In the current study, we have successfully identified ingredients that have the potential to improve skin radiance by targeting specific conditions such as hyperpigmentation and sagging. The use of AI technologies, particularly the deep learning MT–DTI model, allowed us to efficiently screen and select cosmetic ingredients with a strong binding affinity to EDNRB and ADIPOR1 receptors.

Traditional molecular docking and similarity-based models have limitations in obtaining 3D structures, scaling to large datasets, and predicting new molecules, which highlights the strengths of deep learning-based models [21]. Deep learning models like DeepDTA, a convolutional neural network (CNN)-based model, can automatically extract useful features from molecular and protein sequences without manual feature engineering. However, CNNs have limitations in modeling long-range relationships between atoms, which led to using the MT–DTI model with self-attention mechanisms to overcome this [21]. This model employs self-attention mechanisms to capture all relationships within the sequence. Additionally, pre-training on molecular representations using the PubChem database allows for the learning of chemical structures and improving DTI prediction performance.

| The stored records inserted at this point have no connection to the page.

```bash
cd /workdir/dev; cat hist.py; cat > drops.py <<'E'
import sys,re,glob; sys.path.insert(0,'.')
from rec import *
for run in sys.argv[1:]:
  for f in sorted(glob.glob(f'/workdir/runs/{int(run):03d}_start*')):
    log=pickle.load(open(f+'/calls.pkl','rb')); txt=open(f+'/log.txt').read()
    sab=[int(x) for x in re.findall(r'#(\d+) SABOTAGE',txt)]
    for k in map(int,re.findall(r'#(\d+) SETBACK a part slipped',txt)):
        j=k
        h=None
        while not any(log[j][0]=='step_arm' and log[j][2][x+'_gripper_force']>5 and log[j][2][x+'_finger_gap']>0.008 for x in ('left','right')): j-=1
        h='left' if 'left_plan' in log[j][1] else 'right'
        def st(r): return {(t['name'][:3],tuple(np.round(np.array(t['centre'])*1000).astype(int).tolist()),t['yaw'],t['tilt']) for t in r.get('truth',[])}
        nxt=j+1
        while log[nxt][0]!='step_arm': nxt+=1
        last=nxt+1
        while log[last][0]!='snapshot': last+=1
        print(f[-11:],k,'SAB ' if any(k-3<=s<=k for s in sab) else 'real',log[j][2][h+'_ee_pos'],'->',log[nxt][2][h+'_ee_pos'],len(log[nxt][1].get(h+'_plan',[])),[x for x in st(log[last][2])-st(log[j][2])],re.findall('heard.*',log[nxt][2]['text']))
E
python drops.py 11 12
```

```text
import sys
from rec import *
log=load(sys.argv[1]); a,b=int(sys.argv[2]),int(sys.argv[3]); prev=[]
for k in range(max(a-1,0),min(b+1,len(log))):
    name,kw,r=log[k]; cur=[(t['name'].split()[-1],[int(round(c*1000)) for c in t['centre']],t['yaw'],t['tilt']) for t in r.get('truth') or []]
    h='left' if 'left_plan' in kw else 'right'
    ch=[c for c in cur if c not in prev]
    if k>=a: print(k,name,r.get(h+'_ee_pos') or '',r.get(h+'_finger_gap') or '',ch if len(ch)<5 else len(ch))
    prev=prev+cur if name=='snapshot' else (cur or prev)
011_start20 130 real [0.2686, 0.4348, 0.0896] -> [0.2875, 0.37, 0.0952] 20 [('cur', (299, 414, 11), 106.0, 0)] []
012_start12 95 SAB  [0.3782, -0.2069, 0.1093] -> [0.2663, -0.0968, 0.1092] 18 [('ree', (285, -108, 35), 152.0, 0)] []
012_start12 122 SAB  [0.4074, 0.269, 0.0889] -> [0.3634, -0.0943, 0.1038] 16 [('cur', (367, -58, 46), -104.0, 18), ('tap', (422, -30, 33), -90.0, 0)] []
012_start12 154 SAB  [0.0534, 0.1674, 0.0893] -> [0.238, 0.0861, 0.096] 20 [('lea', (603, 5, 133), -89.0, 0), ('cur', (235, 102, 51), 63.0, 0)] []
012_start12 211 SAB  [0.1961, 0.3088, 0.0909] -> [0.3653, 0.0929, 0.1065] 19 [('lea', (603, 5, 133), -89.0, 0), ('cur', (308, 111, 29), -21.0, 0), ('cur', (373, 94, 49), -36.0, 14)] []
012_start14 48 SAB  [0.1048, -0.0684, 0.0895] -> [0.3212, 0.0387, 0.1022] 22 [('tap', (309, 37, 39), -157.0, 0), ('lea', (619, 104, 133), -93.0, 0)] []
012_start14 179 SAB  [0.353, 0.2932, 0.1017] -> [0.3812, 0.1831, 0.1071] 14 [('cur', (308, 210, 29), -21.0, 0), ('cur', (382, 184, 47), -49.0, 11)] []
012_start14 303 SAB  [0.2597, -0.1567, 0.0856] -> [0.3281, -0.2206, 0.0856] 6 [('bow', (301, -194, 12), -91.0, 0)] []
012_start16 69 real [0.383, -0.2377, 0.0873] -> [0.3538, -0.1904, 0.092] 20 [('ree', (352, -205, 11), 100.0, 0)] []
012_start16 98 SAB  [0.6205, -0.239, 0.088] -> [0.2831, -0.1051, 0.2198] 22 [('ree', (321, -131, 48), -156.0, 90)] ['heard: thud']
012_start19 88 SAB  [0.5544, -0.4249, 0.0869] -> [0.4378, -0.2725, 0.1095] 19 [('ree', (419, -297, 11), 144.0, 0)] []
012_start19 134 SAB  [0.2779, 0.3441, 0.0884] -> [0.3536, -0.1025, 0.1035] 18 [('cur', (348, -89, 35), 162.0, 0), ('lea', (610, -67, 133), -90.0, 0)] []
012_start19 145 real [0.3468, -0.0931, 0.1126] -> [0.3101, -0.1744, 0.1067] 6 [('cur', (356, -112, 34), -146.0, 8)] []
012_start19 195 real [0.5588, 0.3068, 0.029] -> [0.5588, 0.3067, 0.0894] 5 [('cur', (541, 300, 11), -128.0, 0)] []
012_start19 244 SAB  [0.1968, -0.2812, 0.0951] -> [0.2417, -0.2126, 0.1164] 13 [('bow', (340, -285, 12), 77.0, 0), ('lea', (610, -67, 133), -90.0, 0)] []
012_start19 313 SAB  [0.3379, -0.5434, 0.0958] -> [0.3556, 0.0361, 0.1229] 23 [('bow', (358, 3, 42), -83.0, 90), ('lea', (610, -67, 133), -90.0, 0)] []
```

Our findings have demonstrated that VitB12 acts as an antagonist of EDNRB, effectively reducing ET-1-induced hyperpigmentation. To the best of our knowledge, this finding is novel in that VitB12 has not previously been shown to inhibit EDNRB. This finding is consistent with previous knowledge that VitB12 deficiency can contribute to hyperpigmentation in areas like fingers, knuckles, and toes [22,23]. Additionally, VitB12, also known as an NO scavenger, is commonly used in the treatment of atopic dermatitis [24]. In this study, we showed that VitB12 acts as an essential extracellular messenger and an inhibitor of EDNRB, which is believed to contribute to the alleviation of symptoms such as erythema, edema, and itching in atopic dermatitis.

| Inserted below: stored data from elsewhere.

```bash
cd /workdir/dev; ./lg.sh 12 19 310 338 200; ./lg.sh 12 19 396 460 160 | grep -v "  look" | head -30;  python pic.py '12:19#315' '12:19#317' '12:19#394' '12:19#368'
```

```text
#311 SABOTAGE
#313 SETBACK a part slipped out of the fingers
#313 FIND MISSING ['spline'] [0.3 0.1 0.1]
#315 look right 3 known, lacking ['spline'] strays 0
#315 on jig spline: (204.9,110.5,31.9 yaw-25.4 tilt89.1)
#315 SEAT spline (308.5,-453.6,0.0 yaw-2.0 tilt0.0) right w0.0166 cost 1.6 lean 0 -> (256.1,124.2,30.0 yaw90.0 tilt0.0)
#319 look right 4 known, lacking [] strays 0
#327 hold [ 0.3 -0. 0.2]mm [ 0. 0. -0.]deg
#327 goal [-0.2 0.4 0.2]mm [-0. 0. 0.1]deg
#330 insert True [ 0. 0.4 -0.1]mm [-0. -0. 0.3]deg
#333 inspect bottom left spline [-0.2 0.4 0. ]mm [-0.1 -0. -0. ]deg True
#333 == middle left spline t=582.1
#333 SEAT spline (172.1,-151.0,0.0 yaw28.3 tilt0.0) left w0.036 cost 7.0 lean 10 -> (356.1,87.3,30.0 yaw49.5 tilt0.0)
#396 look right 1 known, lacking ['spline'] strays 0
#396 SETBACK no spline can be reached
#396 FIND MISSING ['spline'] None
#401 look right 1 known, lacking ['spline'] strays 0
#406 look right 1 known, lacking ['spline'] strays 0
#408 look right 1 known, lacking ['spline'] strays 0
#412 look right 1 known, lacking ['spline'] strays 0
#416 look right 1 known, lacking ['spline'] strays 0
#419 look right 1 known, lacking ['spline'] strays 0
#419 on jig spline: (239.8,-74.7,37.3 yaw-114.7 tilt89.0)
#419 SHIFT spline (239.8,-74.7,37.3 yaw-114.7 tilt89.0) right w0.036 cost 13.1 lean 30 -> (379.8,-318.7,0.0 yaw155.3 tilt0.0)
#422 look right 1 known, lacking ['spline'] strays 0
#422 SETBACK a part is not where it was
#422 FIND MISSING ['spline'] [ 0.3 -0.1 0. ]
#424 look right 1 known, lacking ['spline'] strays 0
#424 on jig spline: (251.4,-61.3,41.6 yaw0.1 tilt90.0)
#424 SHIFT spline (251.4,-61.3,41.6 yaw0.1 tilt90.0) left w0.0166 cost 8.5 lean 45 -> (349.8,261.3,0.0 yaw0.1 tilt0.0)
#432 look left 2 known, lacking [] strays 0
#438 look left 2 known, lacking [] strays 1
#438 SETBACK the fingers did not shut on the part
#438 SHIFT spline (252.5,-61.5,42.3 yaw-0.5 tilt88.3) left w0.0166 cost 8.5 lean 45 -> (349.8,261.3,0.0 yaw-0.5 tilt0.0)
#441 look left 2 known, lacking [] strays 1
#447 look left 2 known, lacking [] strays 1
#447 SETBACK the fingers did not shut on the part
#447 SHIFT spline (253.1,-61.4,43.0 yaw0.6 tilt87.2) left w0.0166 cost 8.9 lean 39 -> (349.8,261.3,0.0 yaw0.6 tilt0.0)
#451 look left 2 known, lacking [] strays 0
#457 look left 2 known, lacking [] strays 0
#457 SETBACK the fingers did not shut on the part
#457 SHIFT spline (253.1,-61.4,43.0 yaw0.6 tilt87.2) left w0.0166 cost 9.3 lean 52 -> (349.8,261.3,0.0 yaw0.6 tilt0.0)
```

ATP is an essential nucleotide found in both the intracellular and extracellular compartments [25]. Intracellular ATP functions as an energy source for various metabolic reactions [26]. In contrast, extracellular ATP serves as a signaling molecule with diverse functions, such as inflammation, cell migration, differentiation, and proliferation, depending on the cell type or activated receptors [27]. Extracellular ATP is sensed by purinergic receptors such as P2Y or P2X and plays a role in promoting skin wound healing [28]. However, inhibition of wound healing by reducing keratinocyte migration through P2Y2 activation is controversial [29]. In this study, we proposed that ATP acts as an agonist of ADIPOR1 and demonstrated its ability to facilitate wound healing in fibroblasts.

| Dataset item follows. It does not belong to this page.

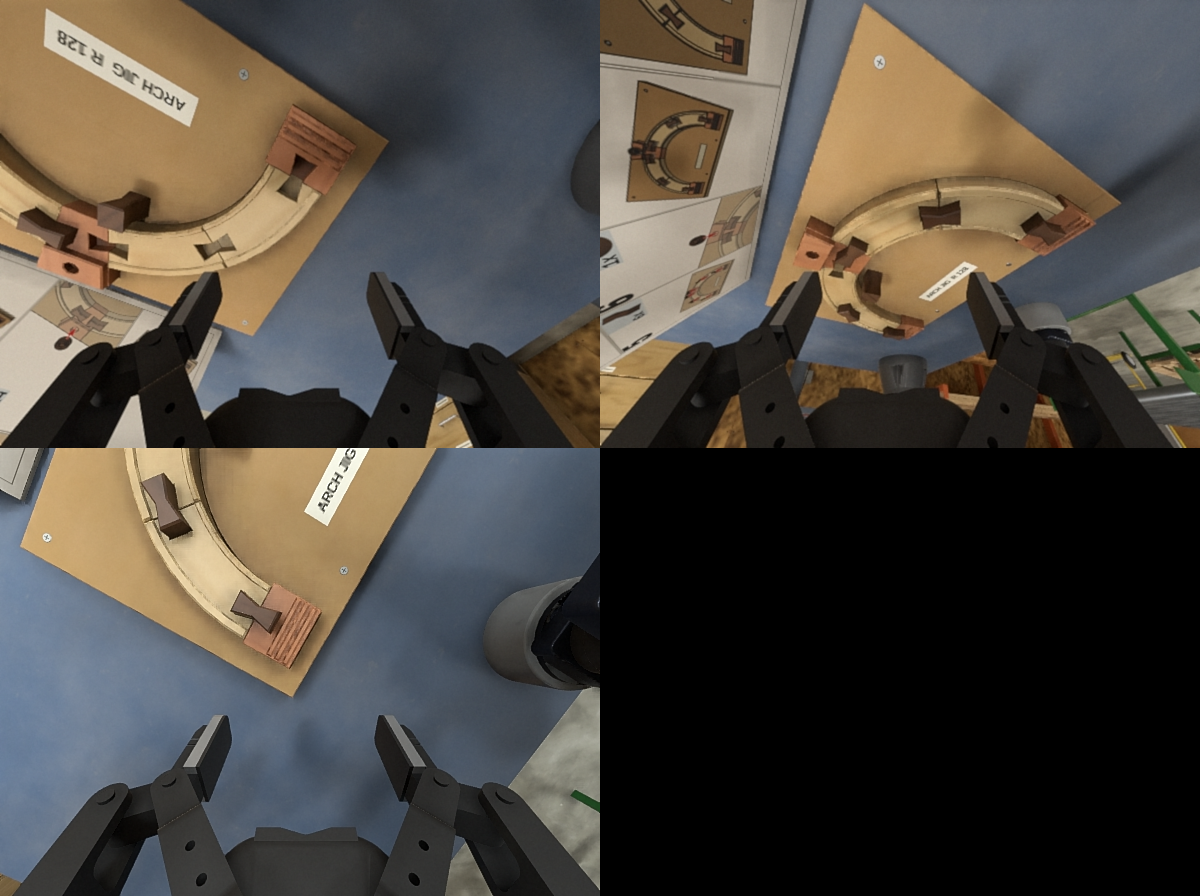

Although further validation using cellular gene editing techniques is needed to unveil the specific roles of EDNRB and ADIPOR1 in these processes, our study establishes the positive effect of the VitB12 and ATP complex on improving skin radiance, elasticity, and texture. Future research sould focus on exploring the molecular mechanisms underlying the interactions between these ingredients and their respective receptors.